No contest. I am in this sport for the competing. I love putting myself on the line, determined not to be beaten. At the moment I am actually at the Goodwill Games where I am competing for the European team. My team mates include, Peter Van Den Hoogenband, Lars Froelander, Marcel Wouda, Inge de Bruin and many more. We are racing against teams from the US, Australia and a World All Star team.

Do you like to know what a training session is before you get in the water?

Dave Calleja always writes our sessions on computer and prints them out for us. So although we don’t know what were doing before we get to the pool, once there we can see the session in it’s entirety.

What do you drink from your sports bottle?

Fortunately, I am sponsored by PSP 22 which is ideal for training.

What percentage of your session is ‘legs only’?

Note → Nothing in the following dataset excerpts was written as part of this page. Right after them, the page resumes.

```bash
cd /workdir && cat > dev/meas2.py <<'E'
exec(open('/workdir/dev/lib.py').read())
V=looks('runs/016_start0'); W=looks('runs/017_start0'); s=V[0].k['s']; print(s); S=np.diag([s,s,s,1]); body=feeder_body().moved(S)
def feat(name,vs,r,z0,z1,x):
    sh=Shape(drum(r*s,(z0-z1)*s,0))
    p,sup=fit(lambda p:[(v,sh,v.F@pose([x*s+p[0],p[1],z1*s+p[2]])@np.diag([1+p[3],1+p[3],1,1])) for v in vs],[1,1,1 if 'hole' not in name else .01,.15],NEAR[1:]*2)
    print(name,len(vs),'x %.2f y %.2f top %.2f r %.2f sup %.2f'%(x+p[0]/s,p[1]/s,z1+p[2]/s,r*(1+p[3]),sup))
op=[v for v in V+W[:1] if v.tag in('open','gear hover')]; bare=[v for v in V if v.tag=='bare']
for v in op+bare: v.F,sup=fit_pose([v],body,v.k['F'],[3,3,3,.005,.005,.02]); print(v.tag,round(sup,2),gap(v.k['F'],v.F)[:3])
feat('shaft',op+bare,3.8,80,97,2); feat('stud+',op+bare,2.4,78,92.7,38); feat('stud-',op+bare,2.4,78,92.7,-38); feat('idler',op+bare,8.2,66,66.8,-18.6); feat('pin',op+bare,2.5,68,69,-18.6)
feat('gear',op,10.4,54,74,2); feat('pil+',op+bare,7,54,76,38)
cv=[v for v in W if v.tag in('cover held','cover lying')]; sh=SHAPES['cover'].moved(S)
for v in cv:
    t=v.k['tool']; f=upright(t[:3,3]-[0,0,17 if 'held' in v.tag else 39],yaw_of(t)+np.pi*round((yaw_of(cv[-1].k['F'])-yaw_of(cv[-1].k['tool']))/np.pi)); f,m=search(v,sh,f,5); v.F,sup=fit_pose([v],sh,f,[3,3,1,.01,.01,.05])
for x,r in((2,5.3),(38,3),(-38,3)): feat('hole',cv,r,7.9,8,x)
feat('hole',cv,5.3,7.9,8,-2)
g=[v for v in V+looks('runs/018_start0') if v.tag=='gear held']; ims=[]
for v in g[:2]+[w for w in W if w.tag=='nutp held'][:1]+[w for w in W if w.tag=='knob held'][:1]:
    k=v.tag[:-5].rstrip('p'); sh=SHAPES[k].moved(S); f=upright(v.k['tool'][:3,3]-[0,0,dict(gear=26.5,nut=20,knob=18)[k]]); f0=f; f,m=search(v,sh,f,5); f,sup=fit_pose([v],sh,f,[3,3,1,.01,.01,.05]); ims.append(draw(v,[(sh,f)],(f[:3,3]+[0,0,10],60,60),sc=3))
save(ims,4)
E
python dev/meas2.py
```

15% approximately. Obviously very important for butterfly swimmers.

How much land work do you do? What sort of exercises and how often?

We have a comprehensive land training programme lead by Lars Humer, a New Zealander, who has recently been brought on board at Stockport Metro. We do weights, plyometrics, power training, comprehensive stretching, core strength work and medicine balls. We do some sort of land work everyday.

Do you ‘hate’ your coach sometimes?

Sometimes? I hate him all the time… No that’s not true it is important to have a good working relationship with your coach. If you both have the same goals and trust each other results will be achieved.

Do you also laugh with your coach?

Oh yes!

Has Bill Sweetenham had any impact on the way you train?

Bill has been a great asset to British swimming and although hasn’t directly affected my training he has been a very positive influence.

Finally, if you had one piece of advice for an up and coming fly swimmer what would it be?

Change event!!! Just playing. It is of paramount importance to get the basics correct in the early years. Technique, technique, technique.